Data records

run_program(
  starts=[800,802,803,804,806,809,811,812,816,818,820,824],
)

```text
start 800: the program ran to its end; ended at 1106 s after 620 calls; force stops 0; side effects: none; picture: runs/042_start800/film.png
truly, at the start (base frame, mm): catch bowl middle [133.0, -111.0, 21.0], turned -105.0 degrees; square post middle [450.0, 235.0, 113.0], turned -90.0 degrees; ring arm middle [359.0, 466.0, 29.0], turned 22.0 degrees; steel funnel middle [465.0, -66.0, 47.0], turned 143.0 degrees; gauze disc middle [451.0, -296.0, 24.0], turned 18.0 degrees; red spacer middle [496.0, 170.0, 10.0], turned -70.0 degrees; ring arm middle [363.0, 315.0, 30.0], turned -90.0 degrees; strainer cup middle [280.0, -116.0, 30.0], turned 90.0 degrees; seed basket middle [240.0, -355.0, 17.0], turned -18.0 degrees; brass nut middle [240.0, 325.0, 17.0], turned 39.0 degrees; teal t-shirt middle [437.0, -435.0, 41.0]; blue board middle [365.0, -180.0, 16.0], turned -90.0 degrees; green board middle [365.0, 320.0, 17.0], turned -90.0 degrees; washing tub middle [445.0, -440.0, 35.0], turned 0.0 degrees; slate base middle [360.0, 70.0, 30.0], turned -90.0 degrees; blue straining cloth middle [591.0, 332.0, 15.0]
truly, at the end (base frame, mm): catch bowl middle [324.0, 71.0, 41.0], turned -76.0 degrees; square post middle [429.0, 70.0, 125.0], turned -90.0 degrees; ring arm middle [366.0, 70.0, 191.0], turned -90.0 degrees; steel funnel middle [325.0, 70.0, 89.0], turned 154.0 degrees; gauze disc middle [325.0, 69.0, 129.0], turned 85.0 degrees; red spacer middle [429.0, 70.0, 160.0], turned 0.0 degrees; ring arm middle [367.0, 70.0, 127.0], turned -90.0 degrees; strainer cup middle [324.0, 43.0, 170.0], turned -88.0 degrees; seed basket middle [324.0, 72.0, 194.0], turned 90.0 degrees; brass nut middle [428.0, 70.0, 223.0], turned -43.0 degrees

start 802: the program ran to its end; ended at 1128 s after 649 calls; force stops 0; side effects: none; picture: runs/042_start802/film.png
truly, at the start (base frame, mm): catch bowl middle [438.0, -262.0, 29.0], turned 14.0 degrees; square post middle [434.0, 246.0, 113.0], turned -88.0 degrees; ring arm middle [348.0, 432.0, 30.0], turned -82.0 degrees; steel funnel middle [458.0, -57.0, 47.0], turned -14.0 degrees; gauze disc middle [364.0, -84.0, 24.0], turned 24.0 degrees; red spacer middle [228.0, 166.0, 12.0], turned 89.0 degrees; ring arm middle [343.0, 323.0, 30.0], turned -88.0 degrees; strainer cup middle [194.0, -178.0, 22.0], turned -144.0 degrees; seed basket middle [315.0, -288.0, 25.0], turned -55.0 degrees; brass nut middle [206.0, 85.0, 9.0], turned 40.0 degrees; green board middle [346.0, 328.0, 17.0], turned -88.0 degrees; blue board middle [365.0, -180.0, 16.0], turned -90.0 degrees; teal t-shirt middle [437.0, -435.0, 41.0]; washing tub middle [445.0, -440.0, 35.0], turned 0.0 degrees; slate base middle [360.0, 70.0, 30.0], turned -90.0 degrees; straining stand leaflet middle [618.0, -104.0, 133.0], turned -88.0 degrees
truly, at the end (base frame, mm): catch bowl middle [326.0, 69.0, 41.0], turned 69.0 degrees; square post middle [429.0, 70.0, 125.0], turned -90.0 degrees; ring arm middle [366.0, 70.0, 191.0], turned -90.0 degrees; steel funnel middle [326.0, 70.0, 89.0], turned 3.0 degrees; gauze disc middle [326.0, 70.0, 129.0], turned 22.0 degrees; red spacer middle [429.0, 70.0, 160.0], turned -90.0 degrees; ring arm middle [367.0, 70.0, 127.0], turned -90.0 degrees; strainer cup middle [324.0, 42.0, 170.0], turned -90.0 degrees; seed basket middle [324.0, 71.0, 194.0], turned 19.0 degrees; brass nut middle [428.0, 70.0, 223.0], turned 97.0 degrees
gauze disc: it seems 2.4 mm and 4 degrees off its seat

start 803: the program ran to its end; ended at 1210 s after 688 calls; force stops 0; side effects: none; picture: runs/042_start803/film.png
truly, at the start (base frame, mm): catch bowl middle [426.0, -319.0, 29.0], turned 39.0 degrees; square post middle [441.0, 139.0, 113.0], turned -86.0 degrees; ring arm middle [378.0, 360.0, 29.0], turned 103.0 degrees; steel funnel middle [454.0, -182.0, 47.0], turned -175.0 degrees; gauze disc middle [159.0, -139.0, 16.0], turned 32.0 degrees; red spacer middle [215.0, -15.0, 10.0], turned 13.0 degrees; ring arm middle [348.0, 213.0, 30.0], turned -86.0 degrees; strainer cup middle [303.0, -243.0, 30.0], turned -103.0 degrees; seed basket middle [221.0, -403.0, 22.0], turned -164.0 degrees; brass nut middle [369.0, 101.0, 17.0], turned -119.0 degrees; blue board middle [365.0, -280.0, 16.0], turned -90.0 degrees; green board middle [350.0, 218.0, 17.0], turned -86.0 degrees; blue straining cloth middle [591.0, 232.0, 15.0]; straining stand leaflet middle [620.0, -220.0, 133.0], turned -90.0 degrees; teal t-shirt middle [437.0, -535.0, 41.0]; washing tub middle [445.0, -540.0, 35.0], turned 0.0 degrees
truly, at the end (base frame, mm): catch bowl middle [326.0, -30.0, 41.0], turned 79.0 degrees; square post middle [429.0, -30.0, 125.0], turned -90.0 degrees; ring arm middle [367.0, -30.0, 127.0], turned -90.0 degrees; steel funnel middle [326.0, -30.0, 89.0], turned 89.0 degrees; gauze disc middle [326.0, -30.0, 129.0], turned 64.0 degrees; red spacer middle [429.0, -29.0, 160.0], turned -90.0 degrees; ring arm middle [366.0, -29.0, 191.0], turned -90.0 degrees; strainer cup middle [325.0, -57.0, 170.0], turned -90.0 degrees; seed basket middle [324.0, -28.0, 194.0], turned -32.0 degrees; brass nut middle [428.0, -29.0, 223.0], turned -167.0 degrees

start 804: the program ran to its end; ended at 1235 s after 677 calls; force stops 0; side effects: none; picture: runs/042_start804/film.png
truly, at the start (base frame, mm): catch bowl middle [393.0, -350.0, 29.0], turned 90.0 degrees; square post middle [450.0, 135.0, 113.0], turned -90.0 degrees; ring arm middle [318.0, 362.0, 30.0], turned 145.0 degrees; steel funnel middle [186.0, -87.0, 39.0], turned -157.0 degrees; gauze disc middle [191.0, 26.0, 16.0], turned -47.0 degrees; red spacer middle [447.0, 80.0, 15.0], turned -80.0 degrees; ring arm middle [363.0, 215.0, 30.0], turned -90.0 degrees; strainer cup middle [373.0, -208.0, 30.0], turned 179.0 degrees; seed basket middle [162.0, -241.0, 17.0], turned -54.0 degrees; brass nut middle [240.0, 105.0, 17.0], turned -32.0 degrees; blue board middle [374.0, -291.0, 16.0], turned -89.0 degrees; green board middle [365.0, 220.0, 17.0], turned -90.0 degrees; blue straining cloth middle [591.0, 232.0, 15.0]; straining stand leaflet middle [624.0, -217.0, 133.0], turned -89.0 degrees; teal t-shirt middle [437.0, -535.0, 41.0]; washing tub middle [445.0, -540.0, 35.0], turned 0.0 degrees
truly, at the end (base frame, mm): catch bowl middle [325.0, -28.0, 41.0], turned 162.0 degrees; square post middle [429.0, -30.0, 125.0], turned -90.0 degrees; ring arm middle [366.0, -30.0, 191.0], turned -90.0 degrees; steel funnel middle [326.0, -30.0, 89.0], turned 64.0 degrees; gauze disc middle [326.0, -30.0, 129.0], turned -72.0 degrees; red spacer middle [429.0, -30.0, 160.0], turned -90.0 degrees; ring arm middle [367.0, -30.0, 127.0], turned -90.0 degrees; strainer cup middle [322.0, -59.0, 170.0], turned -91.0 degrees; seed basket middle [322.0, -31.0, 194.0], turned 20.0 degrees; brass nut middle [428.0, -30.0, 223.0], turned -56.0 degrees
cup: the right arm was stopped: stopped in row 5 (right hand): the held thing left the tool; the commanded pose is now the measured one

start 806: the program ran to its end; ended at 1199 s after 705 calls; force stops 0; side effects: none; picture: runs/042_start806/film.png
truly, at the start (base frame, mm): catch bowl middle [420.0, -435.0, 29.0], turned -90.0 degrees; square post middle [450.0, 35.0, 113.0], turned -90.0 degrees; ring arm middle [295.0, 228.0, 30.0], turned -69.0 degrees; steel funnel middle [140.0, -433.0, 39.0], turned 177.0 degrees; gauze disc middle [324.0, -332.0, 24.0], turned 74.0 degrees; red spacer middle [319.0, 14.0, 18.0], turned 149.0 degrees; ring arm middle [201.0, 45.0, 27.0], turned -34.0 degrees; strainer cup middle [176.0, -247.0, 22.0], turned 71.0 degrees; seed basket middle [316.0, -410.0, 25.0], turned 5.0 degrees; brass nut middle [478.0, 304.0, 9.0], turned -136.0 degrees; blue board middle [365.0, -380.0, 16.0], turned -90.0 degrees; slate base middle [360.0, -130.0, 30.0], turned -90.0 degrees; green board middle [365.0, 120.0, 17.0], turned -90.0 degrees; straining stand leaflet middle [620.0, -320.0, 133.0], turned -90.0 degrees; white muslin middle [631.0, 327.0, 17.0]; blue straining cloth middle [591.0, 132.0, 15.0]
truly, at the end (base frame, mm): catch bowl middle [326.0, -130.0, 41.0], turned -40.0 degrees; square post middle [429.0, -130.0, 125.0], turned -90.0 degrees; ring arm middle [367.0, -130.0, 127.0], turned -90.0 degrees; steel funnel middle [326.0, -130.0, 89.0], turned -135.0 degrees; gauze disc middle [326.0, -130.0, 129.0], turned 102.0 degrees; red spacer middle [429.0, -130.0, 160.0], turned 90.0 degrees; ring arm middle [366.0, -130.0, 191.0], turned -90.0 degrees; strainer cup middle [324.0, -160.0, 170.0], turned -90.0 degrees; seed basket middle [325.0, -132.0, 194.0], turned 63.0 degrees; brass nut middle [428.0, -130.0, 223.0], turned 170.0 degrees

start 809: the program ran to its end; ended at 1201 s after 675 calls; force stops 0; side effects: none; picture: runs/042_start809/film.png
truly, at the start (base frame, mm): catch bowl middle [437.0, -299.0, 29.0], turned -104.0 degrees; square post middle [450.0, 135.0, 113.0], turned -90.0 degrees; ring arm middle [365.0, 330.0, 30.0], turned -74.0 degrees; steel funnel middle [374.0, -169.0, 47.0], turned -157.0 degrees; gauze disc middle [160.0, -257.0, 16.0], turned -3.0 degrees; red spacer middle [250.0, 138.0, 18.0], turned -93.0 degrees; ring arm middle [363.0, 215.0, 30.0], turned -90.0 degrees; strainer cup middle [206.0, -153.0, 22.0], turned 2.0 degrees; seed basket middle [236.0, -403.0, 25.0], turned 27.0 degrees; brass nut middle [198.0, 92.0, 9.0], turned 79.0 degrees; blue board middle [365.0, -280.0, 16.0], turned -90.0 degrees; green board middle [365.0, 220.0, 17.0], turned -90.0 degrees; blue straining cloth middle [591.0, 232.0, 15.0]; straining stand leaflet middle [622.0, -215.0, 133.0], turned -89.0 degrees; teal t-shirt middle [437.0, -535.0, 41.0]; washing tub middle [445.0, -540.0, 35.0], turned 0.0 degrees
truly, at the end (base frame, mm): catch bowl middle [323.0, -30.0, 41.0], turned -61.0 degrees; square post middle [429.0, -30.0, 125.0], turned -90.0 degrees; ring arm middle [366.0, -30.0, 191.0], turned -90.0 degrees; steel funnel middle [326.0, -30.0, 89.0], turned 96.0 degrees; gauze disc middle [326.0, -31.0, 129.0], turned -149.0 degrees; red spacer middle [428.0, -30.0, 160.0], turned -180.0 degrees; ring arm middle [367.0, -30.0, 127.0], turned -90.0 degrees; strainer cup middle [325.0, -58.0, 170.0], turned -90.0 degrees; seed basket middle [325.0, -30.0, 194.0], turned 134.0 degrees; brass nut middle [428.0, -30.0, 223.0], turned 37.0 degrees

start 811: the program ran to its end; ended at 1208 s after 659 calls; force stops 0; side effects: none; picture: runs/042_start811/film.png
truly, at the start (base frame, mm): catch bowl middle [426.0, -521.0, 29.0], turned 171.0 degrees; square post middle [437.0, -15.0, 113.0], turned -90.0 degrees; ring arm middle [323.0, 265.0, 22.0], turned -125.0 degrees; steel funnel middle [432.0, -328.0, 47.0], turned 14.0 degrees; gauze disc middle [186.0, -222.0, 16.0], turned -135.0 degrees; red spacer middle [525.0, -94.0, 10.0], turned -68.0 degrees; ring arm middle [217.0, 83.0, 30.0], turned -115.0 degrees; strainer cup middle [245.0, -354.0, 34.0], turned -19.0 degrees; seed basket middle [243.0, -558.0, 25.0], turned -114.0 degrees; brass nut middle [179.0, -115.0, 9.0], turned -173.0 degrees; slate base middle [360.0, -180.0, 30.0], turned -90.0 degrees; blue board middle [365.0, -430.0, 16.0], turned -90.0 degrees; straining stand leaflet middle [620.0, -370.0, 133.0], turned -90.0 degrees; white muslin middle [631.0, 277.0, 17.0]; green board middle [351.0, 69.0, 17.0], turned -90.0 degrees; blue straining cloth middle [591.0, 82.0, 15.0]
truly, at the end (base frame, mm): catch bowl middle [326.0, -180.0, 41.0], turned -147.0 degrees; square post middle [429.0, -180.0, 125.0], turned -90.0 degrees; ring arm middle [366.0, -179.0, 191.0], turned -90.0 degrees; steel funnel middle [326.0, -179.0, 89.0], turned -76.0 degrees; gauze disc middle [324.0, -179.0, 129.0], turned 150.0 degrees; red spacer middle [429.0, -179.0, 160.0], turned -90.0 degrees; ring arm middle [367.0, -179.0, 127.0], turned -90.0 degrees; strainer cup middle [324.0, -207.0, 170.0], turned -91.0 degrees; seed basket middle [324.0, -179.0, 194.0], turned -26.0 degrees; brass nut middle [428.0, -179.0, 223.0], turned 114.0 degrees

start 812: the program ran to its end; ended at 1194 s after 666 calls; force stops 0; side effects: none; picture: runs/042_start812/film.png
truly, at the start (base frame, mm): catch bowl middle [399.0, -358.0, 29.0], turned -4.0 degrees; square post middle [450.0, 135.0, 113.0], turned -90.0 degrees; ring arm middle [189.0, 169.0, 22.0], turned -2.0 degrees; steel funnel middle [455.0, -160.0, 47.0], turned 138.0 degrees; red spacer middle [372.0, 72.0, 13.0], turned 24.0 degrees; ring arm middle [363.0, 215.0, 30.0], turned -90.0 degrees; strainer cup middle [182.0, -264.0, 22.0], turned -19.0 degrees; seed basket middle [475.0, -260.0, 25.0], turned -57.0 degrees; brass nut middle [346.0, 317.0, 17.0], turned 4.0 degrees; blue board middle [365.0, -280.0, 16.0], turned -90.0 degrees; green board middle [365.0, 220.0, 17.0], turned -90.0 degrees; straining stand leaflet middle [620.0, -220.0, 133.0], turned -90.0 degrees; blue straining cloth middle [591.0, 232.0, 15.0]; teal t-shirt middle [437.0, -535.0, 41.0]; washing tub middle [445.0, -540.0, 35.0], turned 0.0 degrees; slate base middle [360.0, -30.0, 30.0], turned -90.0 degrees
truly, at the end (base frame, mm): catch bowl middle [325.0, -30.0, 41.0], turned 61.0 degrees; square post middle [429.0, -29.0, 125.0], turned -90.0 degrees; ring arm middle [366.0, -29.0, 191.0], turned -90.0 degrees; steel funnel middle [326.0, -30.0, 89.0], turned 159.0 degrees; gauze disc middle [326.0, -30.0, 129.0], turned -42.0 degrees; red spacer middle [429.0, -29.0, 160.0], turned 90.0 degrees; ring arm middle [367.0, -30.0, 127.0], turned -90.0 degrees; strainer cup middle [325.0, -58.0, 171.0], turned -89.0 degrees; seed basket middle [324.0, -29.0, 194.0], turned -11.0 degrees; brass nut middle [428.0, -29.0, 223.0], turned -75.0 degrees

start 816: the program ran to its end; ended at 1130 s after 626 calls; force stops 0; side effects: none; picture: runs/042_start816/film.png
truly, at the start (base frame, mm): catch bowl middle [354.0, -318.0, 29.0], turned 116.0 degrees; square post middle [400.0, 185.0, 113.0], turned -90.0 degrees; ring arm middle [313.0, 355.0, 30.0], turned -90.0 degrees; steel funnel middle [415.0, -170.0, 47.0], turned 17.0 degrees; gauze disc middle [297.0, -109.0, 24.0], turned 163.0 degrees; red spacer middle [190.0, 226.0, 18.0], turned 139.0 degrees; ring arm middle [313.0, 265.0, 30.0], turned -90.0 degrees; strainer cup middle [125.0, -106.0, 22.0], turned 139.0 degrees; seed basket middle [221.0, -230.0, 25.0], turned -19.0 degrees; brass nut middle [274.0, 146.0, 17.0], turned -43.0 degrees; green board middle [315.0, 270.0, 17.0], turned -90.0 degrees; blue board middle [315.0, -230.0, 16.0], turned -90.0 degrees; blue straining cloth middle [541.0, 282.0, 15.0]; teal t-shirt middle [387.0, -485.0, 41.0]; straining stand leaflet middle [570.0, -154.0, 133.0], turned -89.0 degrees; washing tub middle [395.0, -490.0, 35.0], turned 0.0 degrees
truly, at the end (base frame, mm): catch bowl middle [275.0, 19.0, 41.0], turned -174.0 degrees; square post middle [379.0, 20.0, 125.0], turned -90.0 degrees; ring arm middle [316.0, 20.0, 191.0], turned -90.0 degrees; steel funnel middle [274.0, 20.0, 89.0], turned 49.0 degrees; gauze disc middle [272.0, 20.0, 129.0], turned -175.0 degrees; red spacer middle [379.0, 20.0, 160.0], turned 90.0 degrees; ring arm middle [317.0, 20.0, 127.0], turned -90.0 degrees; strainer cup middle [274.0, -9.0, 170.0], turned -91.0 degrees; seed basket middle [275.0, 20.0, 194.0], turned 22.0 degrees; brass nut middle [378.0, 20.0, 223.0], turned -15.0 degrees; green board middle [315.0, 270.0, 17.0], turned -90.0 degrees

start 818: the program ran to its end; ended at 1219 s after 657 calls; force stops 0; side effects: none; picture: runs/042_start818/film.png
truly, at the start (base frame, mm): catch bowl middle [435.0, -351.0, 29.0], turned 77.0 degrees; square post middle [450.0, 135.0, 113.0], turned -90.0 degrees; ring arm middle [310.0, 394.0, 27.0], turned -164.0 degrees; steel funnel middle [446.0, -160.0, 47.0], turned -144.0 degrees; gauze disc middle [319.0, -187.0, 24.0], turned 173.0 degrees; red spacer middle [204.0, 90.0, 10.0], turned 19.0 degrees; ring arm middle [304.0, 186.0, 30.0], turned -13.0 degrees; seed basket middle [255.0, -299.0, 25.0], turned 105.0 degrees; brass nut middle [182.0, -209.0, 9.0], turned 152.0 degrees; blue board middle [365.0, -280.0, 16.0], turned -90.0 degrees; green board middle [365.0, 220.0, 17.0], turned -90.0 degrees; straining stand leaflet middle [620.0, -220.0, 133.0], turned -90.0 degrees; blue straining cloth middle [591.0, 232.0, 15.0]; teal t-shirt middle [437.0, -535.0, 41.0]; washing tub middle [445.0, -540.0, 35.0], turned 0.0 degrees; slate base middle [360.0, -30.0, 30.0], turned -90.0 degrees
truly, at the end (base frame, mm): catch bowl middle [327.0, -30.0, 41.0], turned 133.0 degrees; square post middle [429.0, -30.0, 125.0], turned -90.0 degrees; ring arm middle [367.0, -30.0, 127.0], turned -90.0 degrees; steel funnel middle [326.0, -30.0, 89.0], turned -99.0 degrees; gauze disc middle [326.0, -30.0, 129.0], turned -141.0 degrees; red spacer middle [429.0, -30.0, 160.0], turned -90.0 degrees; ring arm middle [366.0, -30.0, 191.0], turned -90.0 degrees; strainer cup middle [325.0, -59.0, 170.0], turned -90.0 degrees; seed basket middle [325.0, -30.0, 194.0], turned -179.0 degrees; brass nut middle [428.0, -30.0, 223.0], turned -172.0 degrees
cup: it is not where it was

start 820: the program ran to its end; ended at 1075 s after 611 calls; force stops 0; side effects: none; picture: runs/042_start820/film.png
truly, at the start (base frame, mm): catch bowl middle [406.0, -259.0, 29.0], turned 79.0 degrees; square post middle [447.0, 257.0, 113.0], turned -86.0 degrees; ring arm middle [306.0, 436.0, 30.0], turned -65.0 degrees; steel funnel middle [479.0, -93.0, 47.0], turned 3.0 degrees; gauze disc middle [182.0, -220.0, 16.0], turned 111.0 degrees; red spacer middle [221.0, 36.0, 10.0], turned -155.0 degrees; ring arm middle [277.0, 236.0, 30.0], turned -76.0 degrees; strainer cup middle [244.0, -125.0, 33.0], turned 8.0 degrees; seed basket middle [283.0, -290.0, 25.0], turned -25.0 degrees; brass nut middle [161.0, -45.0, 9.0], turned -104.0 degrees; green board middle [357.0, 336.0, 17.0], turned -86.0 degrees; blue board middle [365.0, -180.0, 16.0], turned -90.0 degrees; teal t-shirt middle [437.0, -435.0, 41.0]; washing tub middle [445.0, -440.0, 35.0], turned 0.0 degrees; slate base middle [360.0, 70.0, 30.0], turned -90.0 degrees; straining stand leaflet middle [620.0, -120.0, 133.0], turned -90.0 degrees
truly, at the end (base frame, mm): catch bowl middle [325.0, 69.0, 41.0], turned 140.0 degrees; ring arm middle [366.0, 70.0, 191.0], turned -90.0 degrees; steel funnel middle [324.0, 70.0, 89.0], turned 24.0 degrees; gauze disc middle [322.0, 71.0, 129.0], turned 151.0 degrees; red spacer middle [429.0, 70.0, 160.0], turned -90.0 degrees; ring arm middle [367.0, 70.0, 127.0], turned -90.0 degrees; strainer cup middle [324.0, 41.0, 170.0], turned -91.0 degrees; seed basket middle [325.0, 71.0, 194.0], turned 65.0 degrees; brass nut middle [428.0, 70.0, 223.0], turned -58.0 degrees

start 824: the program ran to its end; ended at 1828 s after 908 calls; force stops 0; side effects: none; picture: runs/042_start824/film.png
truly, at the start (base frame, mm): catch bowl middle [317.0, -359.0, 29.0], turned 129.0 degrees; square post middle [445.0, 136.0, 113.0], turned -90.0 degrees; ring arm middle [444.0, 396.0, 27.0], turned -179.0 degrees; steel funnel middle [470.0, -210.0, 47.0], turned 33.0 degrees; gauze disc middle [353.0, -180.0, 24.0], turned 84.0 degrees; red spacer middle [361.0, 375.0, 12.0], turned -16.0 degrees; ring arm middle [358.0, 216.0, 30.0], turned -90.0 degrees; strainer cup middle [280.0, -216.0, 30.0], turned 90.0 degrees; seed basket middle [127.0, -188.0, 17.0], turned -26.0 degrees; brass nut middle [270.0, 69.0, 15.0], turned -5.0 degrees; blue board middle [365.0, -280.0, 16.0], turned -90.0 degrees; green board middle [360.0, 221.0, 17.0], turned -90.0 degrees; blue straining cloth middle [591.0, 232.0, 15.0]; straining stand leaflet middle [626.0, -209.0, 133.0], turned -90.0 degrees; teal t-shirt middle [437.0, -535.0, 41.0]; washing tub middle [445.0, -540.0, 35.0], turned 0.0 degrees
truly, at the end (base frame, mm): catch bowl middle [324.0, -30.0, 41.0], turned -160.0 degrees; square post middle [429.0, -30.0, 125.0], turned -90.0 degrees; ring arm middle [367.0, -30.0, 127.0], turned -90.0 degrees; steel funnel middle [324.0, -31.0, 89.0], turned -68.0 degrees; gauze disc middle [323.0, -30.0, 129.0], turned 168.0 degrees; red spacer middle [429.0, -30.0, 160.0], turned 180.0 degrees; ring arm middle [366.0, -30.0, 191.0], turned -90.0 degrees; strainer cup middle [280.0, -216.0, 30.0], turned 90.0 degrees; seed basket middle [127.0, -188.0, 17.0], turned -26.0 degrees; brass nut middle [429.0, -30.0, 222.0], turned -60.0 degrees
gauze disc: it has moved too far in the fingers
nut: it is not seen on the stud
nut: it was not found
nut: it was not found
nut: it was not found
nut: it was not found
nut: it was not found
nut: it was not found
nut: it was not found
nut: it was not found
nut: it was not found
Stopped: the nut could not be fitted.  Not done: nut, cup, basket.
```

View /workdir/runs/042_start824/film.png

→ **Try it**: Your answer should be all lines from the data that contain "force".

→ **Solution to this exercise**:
start 800: the program ran to its end; ended at 1106 s after 620 calls; force stops 0; side effects: none; picture: runs/042_start800/film.png
start 802: the program ran to its end; ended at 1128 s after 649 calls; force stops 0; side effects: none; picture: runs/042_start802/film.png
start 803: the program ran to its end; ended at 1210 s after 688 calls; force stops 0; side effects: none; picture: runs/042_start803/film.png
start 804: the program ran to its end; ended at 1235 s after 677 calls; force stops 0; side effects: none; picture: runs/042_start804/film.png
start 806: the program ran to its end; ended at 1199 s after 705 calls; force stops 0; side effects: none; picture: runs/042_start806/film.png
start 809: the program ran to its end; ended at 1201 s after 675 calls; force stops 0; side effects: none; picture: runs/042_start809/film.png
start 811: the program ran to its end; ended at 1208 s after 659 calls; force stops 0; side effects: none; picture: runs/042_start811/film.png
start 812: the program ran to its end; ended at 1194 s after 666 calls; force stops 0; side effects: none; picture: runs/042_start812/film.png
start 816: the program ran to its end; ended at 1130 s after 626 calls; force stops 0; side effects: none; picture: runs/042_start816/film.png
start 818: the program ran to its end; ended at 1219 s after 657 calls; force stops 0; side effects: none; picture: runs/042_start818/film.png
start 820: the program ran to its end; ended at 1075 s after 611 calls; force stops 0; side effects: none; picture: runs/042_start820/film.png
start 824: the program ran to its end; ended at 1828 s after 908 calls; force stops 0; side effects: none; picture: runs/042_start824/film.png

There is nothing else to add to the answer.